Senator Elizabeth Warren, Democrat of Massachusetts, was unsparing. “The Paramount-Warner Bros. merger isn’t a done deal,” she said after the shareholder vote. “State attorneys general across the country are stepping up to stop this antitrust disaster. We need to keep up this fight.”
If it does go through, the combined entity would be a formidable beast, bringing together Paramount Skydance’s stable — CBS, CBS News, Paramount Pictures, Paramount+, BET, MTV and Nickelodeon — with WBD’s portfolio of HBO, Max, Warner Bros. film and TV studios, DC, CNN, TBS, TNT, HGTV and Discovery+. Paramount has said it expects $6 billion in cost savings from the merger, which is Wall Street shorthand for mass layoffs on a significant scale.
The ten-minute meeting was presided over by chairman Samuel Di Piazza Jr., with Zaslav, Campbell, Wiedenfels and chief communications officer Robert Gibbs in virtual attendance. Di Piazza was bullish. “We appreciate the support and confidence our stockholders have placed in us to unlock the full value of our world-class entertainment portfolio,” he said. “With Paramount, we look forward to creating an exceptional combined company that will expand consumer choice and benefit the global creative talent community.”
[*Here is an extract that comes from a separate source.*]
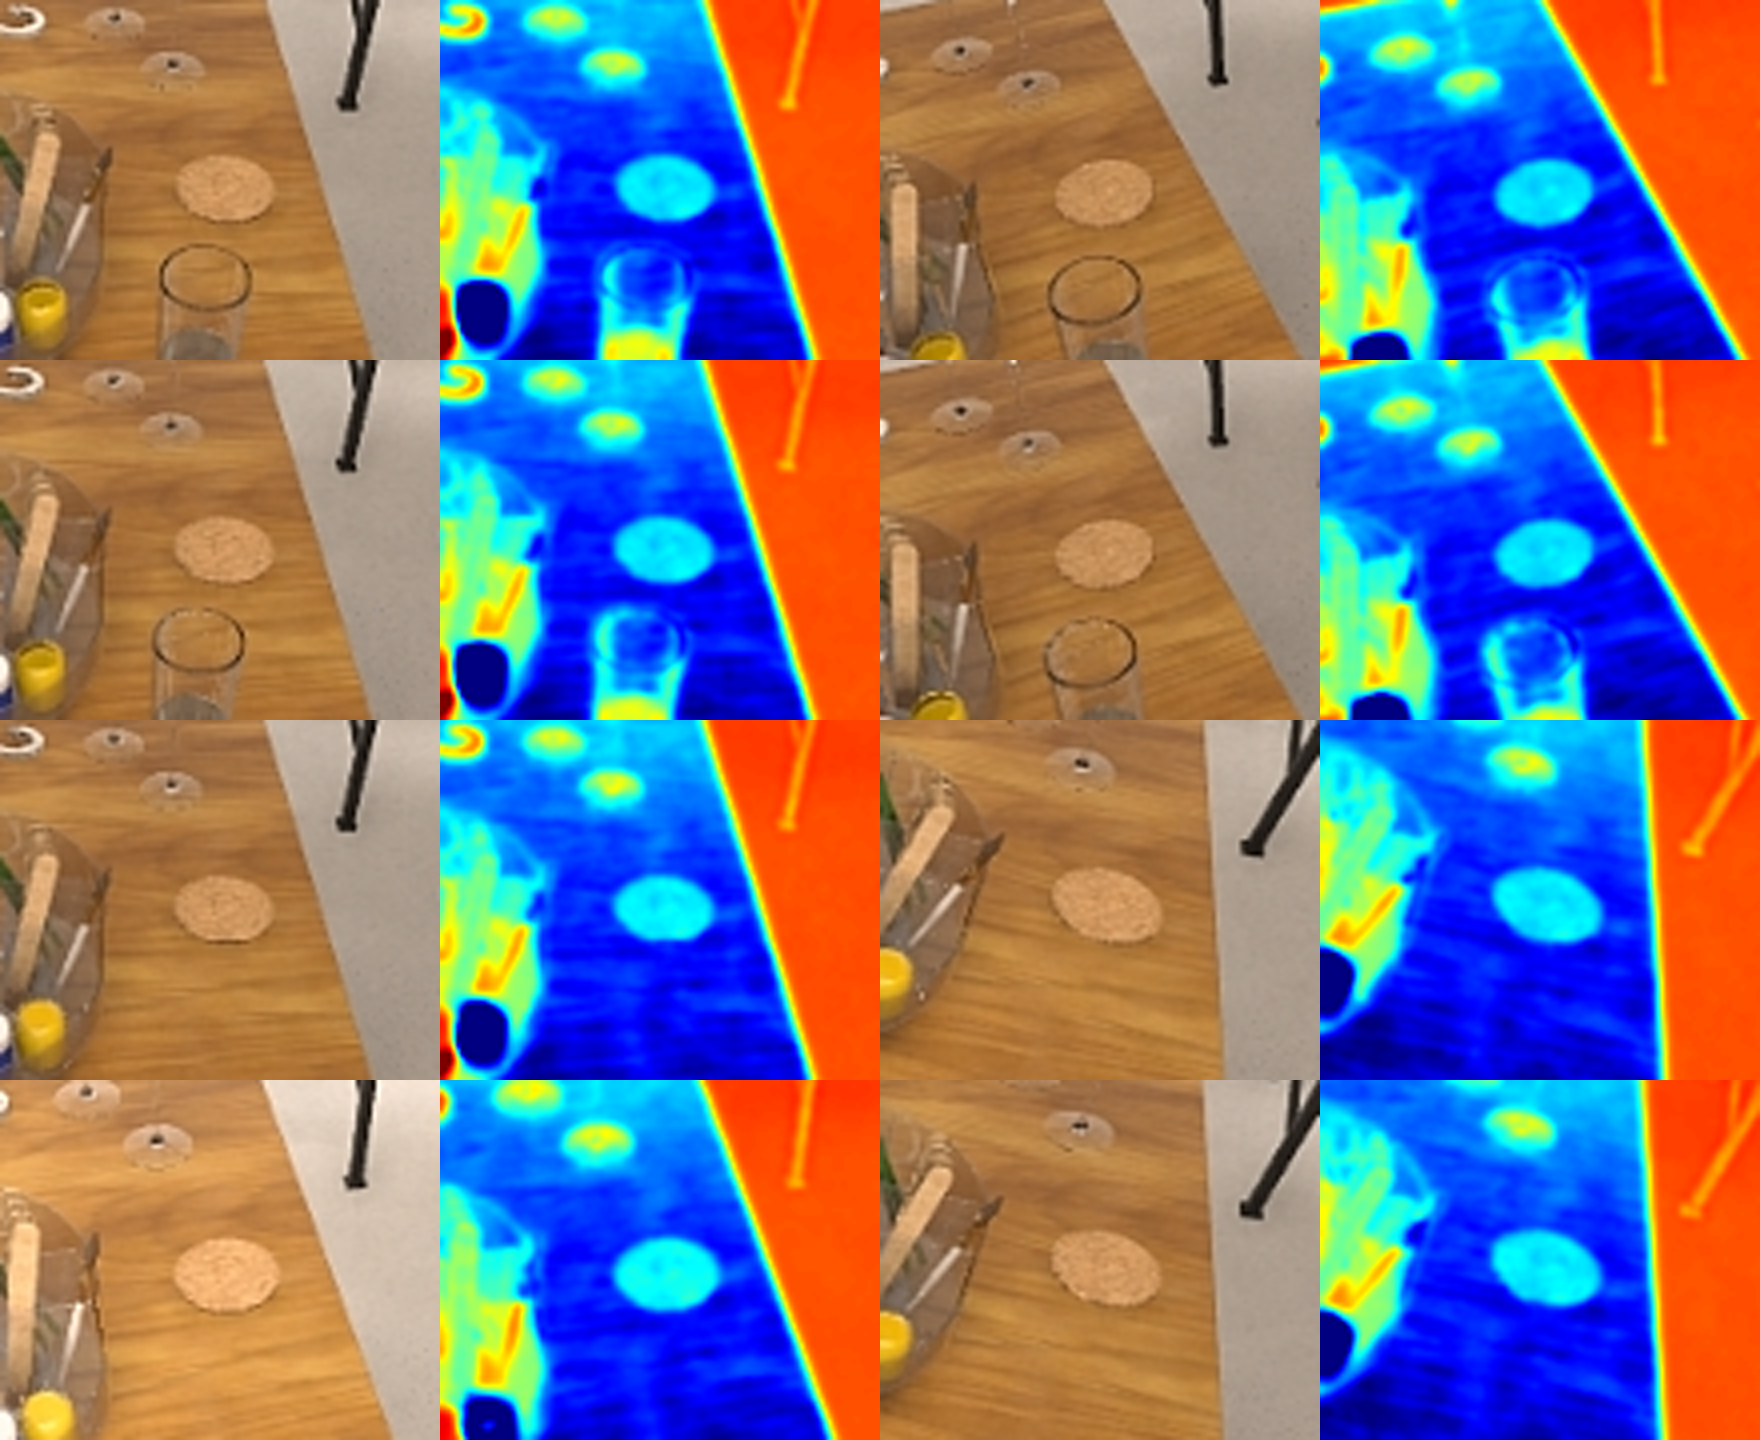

Zaslav echoed the sentiment. “Over the past four years, our teams have transformed Warner Bros. Discovery and returned the company to industry leadership,” he said. “Today’s stockholder approval is another key milestone toward completing this historic transaction that will deliver exceptional value to our stockholders.”
Paramount Skydance struck a similar note. “Shareholder approval marks another important milestone towards completing our acquisition of Warner Bros. Discovery,” it said in a statement, adding that it looked forward to “closing the transaction in the coming months.”
The shareholders have spoken on the merger. On the pay, they were ignored before the vote was even counted.